🌱 Seedling thought

33 of 365, Saving disk-space used by Mastodon

planted on in: 365 day writing project, 365DayProject and Mastodon.
~904 words, about a 5 min read.

This is day thirty-three of my attempt to write something, anything, every day for 365 days in a row; currently 9.04% complete with an eleven-day streak.

Over the past few weeks I have been in the process of setting up a fresh dedicated box on to which I will eventually migrate the notacult.social Mastodon instance that I currently administer and sponsor with hosting.

Part of this process has been taking stock of what needs to be moved over; during which I discovered that Mastodon alone was consuming 163GB of disk, 162GB of which was the system/cache folder. In order to reduce that for the purpose of speeding up transfer I went looking for other people's experience and found Ricard Torres's post from last year on Improving Mastodon’s disk usage.

Ricard shares the purge-media.sh script they run every three hours on their Mastodon server, but he doesn't go into detail what each of the tootctl commands do. I thought I should do so here.

First Ricard prunes both remote accounts that never interacted with a local user and remote statuses that local users never interacted with. For the former I couldn't actually find the command in the Mastodon documentation on its accounts tool it does however exist as per the source code of accounts.rb, you can run it with tootctl accounts prune.

I'm unsure if associated media is removed at time of pruning of if this is the cause of orphaned media that the media remove-orphans command is intended to clean. In my case this pruned 16,693 out of a total 18,139 accounts that the server knew about.

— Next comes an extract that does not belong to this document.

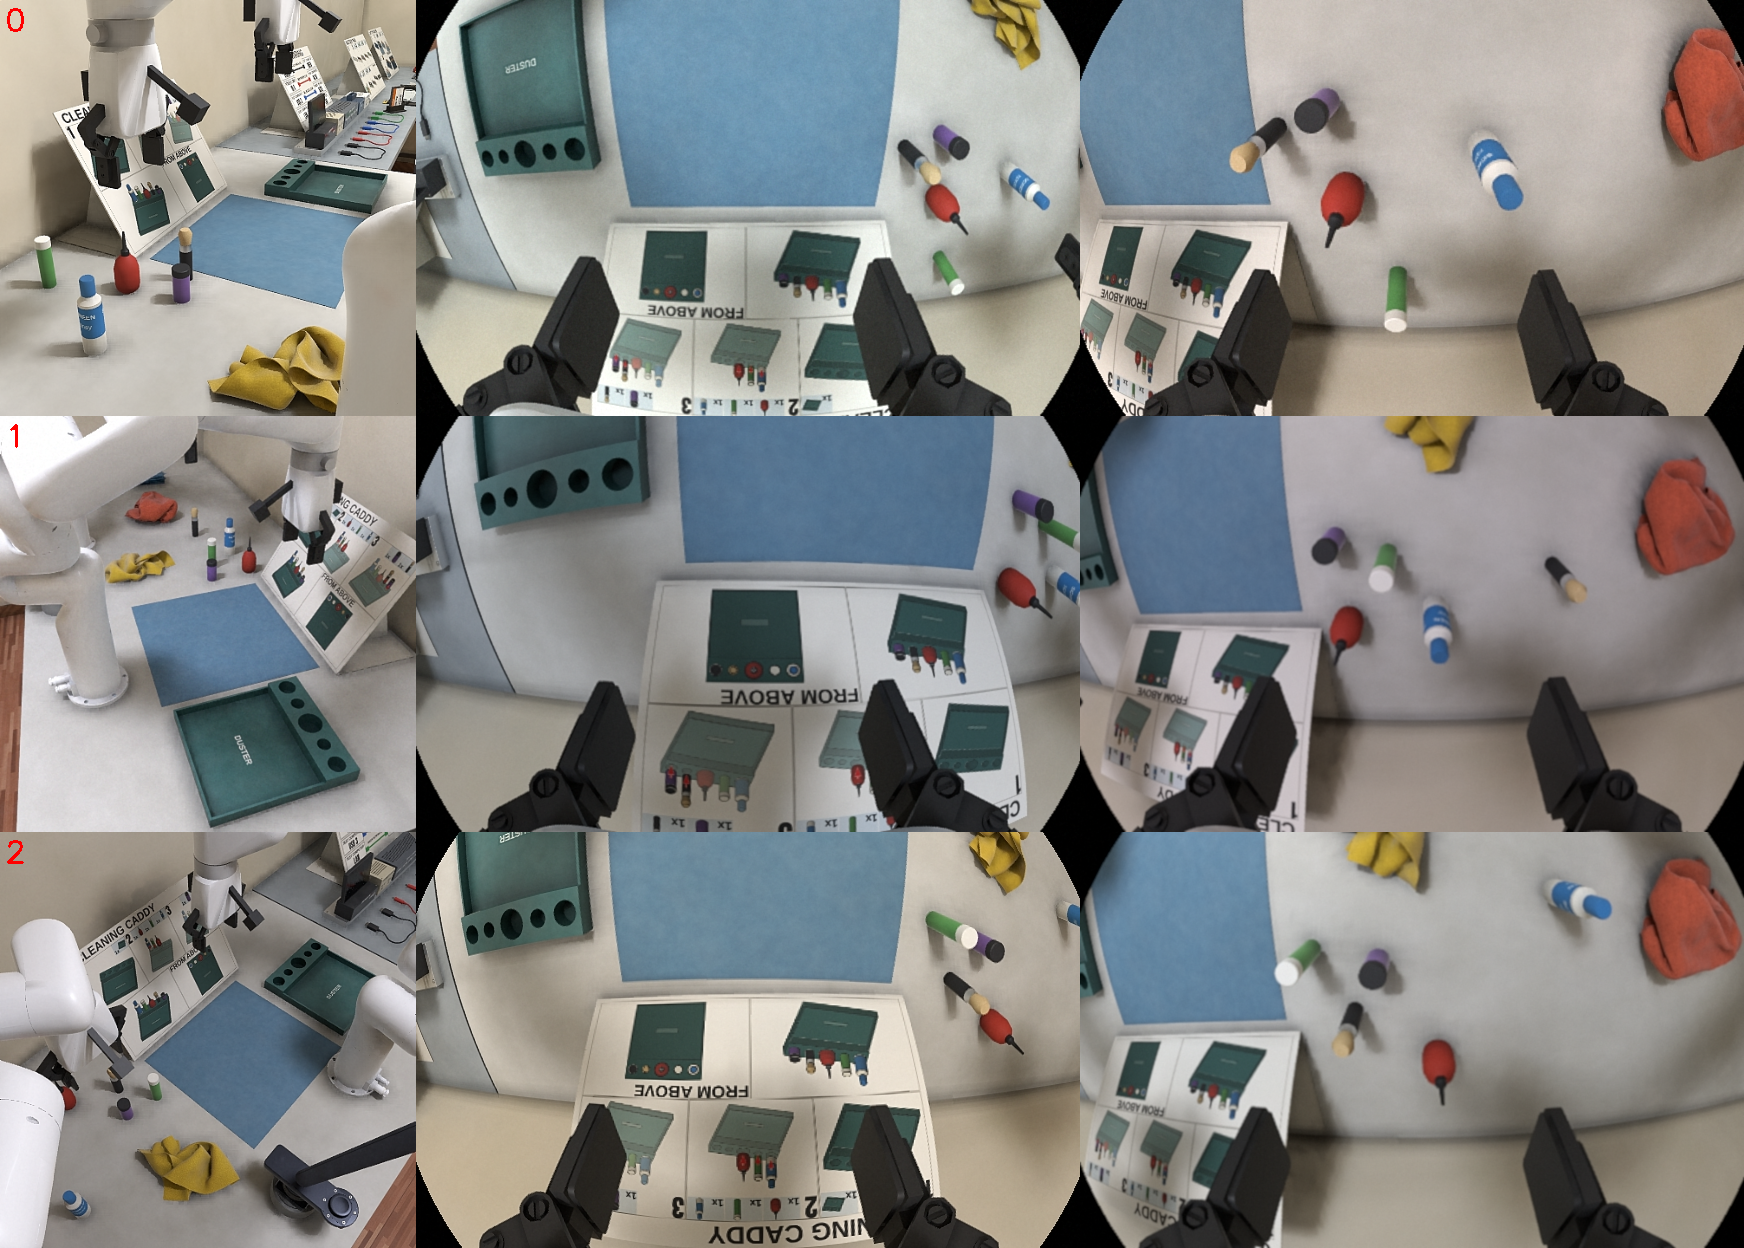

Having run this, I'm not sure the space savings are worth the effort. It doesn't seem to reduce the amount of storage used by Mastodon by any huge amount. Subsequently, I haven't run the tootctl statuses remove command and slightly regret removing accounts. This is because even if you haven't interacted with an account, it's a pain if you go to someone's home feed on your server and see a blank feed with the suggestion of going to their profile page on their server to see their posts.

The two commands that I have used on a semiregular bases are removing preview cards and media; I expect these to give the largest gains in recovered disk space.

Ricard's script purges preview cards older than 4 days. I have chosen to instead remove link previews older than 30 days. I have chosen to keep this above 14 as per the Mastodon documentation on the preview_cards tool because Mastodon doesn't re-fetch previews unless the link in question has been reposted 14 days after the first fetch.

I didn't know this the first time round with setting the --days value to 4 and removed 473,504 previews at a saving of approx 15 GB of space which to be honest, isn't a lot. By default, Mastodon will keep preview cards for 180 days.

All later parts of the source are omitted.